Google’s AI Is Making Traffic Lights More Efficient and Less Annoying
Rothenberg says Google has prioritized supporting larger cities who employ traffic engineers and can remotely control traffic signals, while also spreading out globally to prove the technology works well in a variety of conditions—suggesting it could, if widely adopted, make a big dent in global emissions.
Through Maps data, Google can infer the signal timings and coordination at thousands of intersections per city. An AI model the company’s scientists developed can then analyze traffic patterns over the past few weeks and determine which lights could be worth adjusting—mostly in urban areas. It then suggests settings changes to reduce stop-and-go traffic. Filters in the system try to block some unwise suggestions, like those that could be unfriendly to pedestrians.
Some of Google’s recommendations are as simple as adding two more seconds during specific hours to the time between the start of one green light and when the next one down the road turns green, allowing more vehicles to pass through both intersections without stopping. More complicated suggestions can involve two steps, tuning both the duration of a particular light and the offset between that light and an adjacent one.
City engineers log into an online Google dashboard to view the recommendations, which they can copy over to their lighting control programs and apply in minutes remotely, or for non-networked lights, by stopping by an intersection’s control box in person. In either case, Google’s computing all this using its own data spares cities from having to collect their own—whether automatically through sensors or manually through laborious counts—and also from having to calculate or eyeball their own adjustments.
In some cities, an intersection’s settings may go unchanged for years. Rothenberg says the project has in some cases drawn attention to intersections in areas typically neglected by city leaders. Google’s system enables changes every few weeks as traffic patterns change, though for now it lacks capability for real-time adjustments, which many cities don’t have the infrastructure to support anyway. Rothenberg says Google collaborated with traffic engineering faculty at Israel’s Technion university and UC Berkeley on Green Light, whose users also include Haifa, Budapest, Abu Dhabi, and Bali.
To validate that Google’s suggestions work, cities can use traffic counts from video footage or other sensors. Applying computer vision algorithms to city videofeeds could eventually help Google and users understand other effects not easily detected in conventional traffic data.

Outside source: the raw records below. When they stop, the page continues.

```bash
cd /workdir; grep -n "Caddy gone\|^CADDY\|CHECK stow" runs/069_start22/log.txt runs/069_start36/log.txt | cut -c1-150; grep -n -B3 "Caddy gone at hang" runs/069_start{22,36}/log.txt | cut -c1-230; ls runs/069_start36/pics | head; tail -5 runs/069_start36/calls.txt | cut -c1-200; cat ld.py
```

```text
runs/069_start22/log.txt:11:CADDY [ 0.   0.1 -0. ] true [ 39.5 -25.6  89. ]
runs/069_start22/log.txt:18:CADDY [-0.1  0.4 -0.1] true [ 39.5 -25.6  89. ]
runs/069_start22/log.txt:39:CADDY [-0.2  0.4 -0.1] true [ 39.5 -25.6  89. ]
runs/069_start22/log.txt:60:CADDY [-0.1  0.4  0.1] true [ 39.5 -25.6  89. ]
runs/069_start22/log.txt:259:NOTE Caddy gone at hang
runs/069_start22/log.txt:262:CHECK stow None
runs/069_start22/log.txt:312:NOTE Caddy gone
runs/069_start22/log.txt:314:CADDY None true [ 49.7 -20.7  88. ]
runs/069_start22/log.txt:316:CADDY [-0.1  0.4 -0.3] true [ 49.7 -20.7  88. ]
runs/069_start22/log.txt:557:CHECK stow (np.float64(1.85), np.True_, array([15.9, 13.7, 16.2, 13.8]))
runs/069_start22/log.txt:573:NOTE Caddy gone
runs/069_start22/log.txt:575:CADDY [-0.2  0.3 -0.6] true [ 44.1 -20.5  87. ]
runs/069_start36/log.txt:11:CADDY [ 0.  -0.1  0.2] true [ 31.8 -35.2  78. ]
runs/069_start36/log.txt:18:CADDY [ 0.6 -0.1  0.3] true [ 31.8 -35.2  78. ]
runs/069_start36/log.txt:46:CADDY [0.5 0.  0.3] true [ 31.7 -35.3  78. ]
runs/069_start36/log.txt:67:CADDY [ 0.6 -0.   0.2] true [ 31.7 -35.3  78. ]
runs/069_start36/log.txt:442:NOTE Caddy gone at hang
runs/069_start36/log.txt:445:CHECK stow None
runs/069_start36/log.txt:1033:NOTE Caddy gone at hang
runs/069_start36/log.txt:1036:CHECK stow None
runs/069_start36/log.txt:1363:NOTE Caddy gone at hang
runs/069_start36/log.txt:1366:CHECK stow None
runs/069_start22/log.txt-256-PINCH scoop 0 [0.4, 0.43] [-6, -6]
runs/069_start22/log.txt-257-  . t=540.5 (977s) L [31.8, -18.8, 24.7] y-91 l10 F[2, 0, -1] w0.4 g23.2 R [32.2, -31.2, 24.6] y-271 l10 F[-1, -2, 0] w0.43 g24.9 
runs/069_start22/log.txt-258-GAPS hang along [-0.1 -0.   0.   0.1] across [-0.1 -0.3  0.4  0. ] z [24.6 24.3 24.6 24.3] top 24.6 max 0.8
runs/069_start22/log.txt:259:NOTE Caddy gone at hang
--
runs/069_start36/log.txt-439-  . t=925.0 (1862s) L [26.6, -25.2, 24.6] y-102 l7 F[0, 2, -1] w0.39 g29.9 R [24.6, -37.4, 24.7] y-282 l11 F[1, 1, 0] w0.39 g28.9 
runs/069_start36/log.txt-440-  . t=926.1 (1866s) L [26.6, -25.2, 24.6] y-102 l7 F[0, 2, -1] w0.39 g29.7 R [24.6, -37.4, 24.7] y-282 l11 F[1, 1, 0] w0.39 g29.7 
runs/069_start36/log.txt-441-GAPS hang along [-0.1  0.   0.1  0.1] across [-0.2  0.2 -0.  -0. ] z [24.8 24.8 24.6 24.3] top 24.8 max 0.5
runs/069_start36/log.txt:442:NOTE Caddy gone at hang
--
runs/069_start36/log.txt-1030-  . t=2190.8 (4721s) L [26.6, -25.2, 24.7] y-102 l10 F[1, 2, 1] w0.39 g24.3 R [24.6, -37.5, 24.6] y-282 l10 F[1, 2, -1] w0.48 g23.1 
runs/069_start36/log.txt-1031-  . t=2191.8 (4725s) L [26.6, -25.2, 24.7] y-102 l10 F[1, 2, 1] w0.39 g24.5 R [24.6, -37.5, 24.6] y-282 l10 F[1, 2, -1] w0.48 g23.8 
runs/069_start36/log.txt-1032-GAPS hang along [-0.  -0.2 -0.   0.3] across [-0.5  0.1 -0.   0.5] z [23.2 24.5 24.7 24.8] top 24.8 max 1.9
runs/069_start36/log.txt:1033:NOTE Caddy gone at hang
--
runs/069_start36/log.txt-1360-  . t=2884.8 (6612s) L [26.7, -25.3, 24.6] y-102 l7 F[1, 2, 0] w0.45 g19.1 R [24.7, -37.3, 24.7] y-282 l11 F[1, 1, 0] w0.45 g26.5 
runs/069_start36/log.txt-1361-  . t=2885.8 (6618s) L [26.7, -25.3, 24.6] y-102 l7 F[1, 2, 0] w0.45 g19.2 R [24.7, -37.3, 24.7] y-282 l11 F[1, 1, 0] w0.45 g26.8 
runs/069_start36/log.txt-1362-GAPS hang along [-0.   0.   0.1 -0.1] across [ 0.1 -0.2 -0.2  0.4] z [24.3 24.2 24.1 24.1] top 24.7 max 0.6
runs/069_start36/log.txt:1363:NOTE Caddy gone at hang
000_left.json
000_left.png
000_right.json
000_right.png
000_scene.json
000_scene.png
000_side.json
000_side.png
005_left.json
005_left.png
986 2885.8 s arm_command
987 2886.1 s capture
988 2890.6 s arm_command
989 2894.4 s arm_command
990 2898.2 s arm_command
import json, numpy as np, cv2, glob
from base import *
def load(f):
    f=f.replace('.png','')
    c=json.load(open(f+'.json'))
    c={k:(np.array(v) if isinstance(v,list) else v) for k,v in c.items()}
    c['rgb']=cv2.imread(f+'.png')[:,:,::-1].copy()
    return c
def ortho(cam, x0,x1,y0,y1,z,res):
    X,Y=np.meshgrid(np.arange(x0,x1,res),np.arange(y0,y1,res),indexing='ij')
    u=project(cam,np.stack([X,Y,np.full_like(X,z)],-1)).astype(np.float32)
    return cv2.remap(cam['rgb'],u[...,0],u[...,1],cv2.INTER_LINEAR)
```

For instance, when Google engineers watched in person as a Green Light tweak went into effect in Budapest, they noticed fewer people running the red light because drivers no longer had to wait for multiple cycles of red-to-green lights to pass through the intersection.
Green Light is ahead of some competing options. Mark Burfeind, a spokesperson for transportation analytics provider Inrix, says the company’s data set covers 250,000 of the estimated 300,000 signals in the US and helps about 25 government agencies study changes to timing settings. But it doesn’t actively suggest adjustments, leaving traffic engineers to calculate their own. Inrix’s estimates do underscore the considerable climate consequences of small changes: Each second of waiting time at the average signal in King County, Washington, home to Seattle, burns 19 barrels of oil annually.
Google has a “sizable” team working on Green Light, Rothenberg says. Its future plans include exploring how to proactively optimize lights for pedestrians’ needs and whether to notify Maps users that they are traveling through a Green Light-tuned intersection. Asked whether Google will eventually charge for the service, she says there are no foreseeable plans to, but the project is in an early stage. Its journey hasn’t yet hit any red lights.